As the information imparted by my second DMT trip disappears, or perhaps downloads into my DNA or subtly restructures my neural pathways, new thoughts arise. Descriptions of the experience, interpretations of the awe-full bliss-state I have just been in. Looking critically at these, I see them for what they are: blanket memories, ideas formed to cover the experience in a gloss more acceptable to myself and those around me, more acceptable to all the ideas we hold so sacred as a species.
Perhaps all I experienced was a neurologically anomalous state, where the parameters of consciousness shifted somewhat, into registers that included usually unconscious activity, and excluded part of my normal waking conscious activity. After all, Tor Norretranders, in his book ‘The User Illusion: Cutting Consciousness Down to Size’ shows that, based on current neurological research, our conscious mind is but the tip of a vast iceberg of brain activity. Most brain activity, he concludes, happens at a level more fundamental than consciousness – implying that in a sense our everyday reality is no more than a high-end interface, a Windows XP to the complex mathematical abstractions and interactions happening within the hardware and the machine code. So perhaps, as I was saying, this strange substance was giving me a flash of some of my unconscious mental processes and, so unfamiliar were these to me, that upon ‘re-entry’ I was forced to create a story about the experience that fitted in with my personal and cultural mythologies.
Based on the sheer mystery of almost all the DMT experiences I have read about, listened to and experienced, I sometimes wonder why on earth anyone would want to do such things. Then I remember all the other rare and unusual things I have seen or tried in my life and it becomes obvious. Those of us who choose to experiment with obscure psychedelics are the same people who engage in unusual sexual practices, read books with low print runs and listen to music that most would call noise. We are the people that, perhaps because of our collective genetic heritage, perhaps because we’re impelled by our species, in all its confusion, hope and hypocrisy, choose to push the boundaries a little further, explore the edges, think new and wonderful thoughts and bring them back, as Prometheus brought fire from the gods to mankind, so that we may light our way through the beautiful ordeal of existing and being aware that we call life, and so that we may lend hope and direction to those who do not share in our thirst for adventure.

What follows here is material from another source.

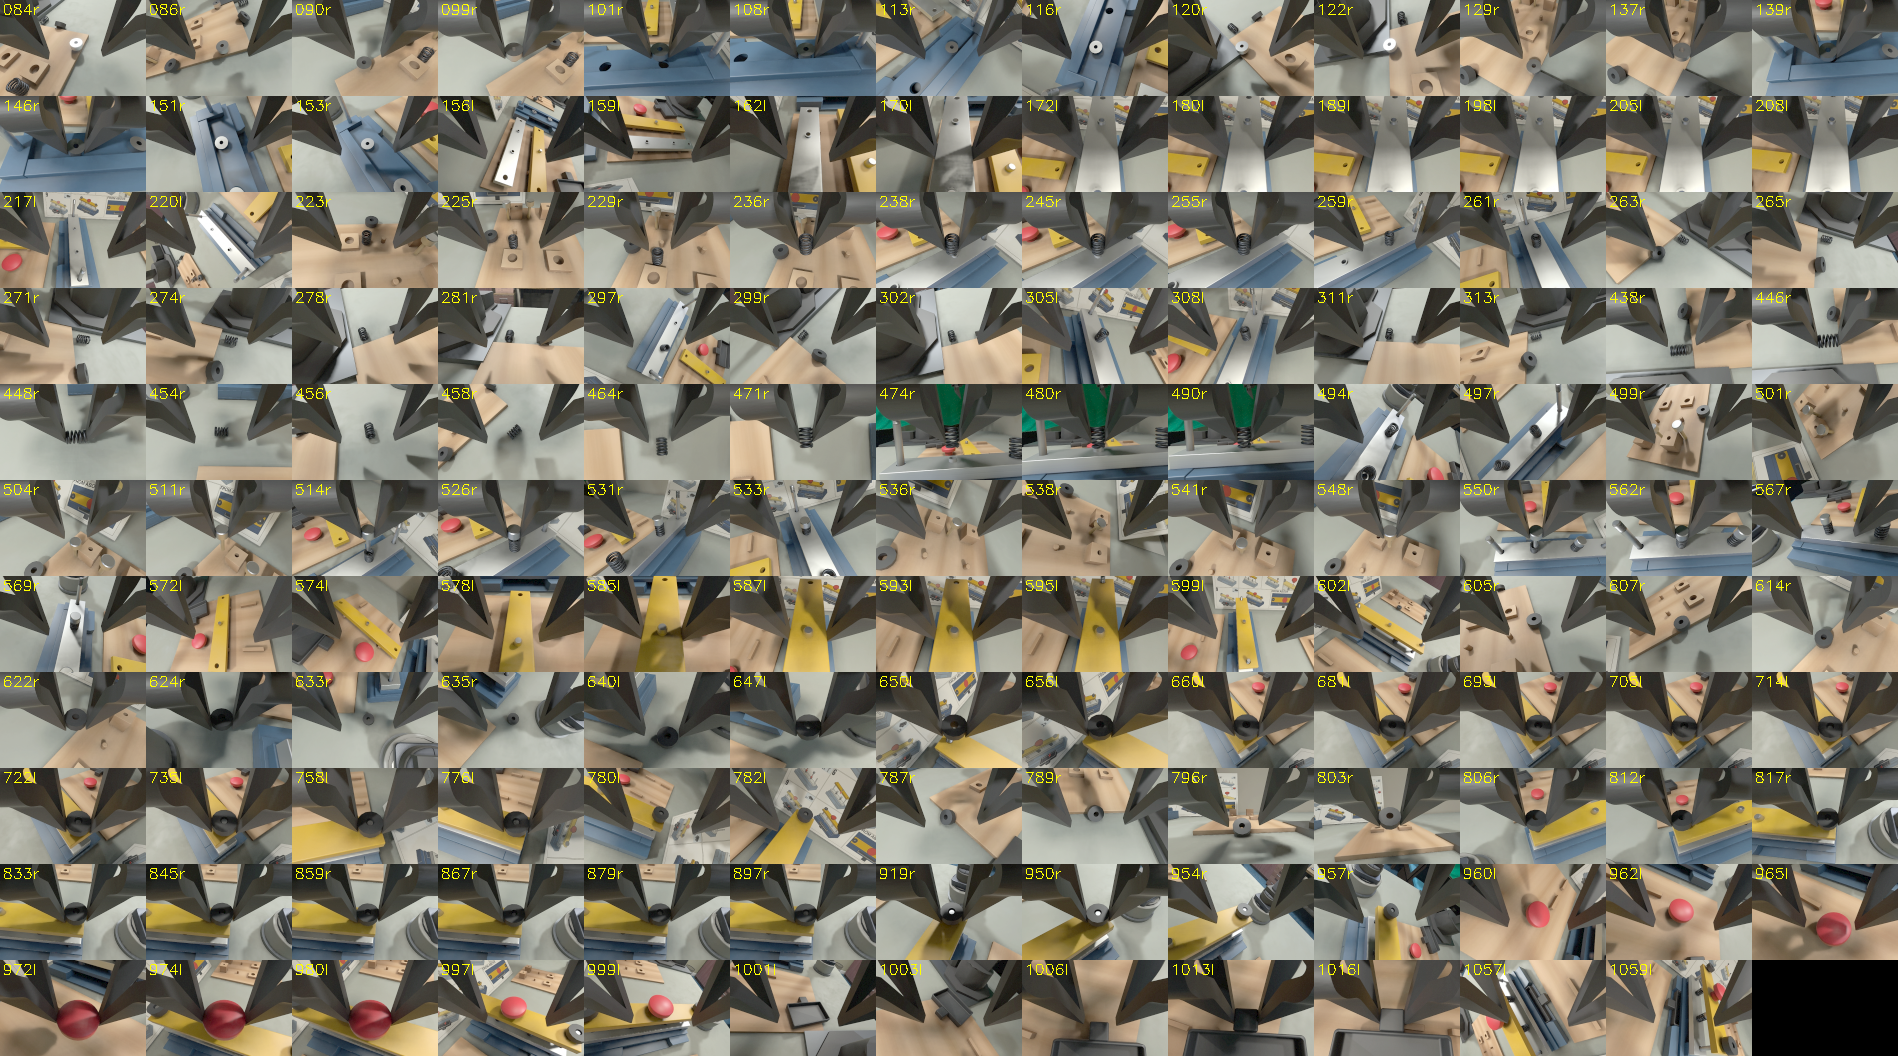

Perhaps it’s high time then that, as a culture, we reflect deeply on what is important to us, how we can get there, and how we may best facilitate those who are willing and able to assist us in that process. Perhaps then we will stop burning our Giordano Brunos, destroying the work of our Wilhelm Reichs and jailing our Timothy Learys.
Perhaps only then will we truly live in a civilized and democratic world.
References:
Tor Norretranders, The User Ilusion
Rick Strassman, DMT: The Spirit Molecule
Ann & Alexander Shulgin, Tihkal: Tryptamines I Have Known And Loved
Gracie & Zarkov, Notes from the Underground
Peter Stafford, Psychedelics Encyclopedia
Terence McKenna, various books and audio & video lectures.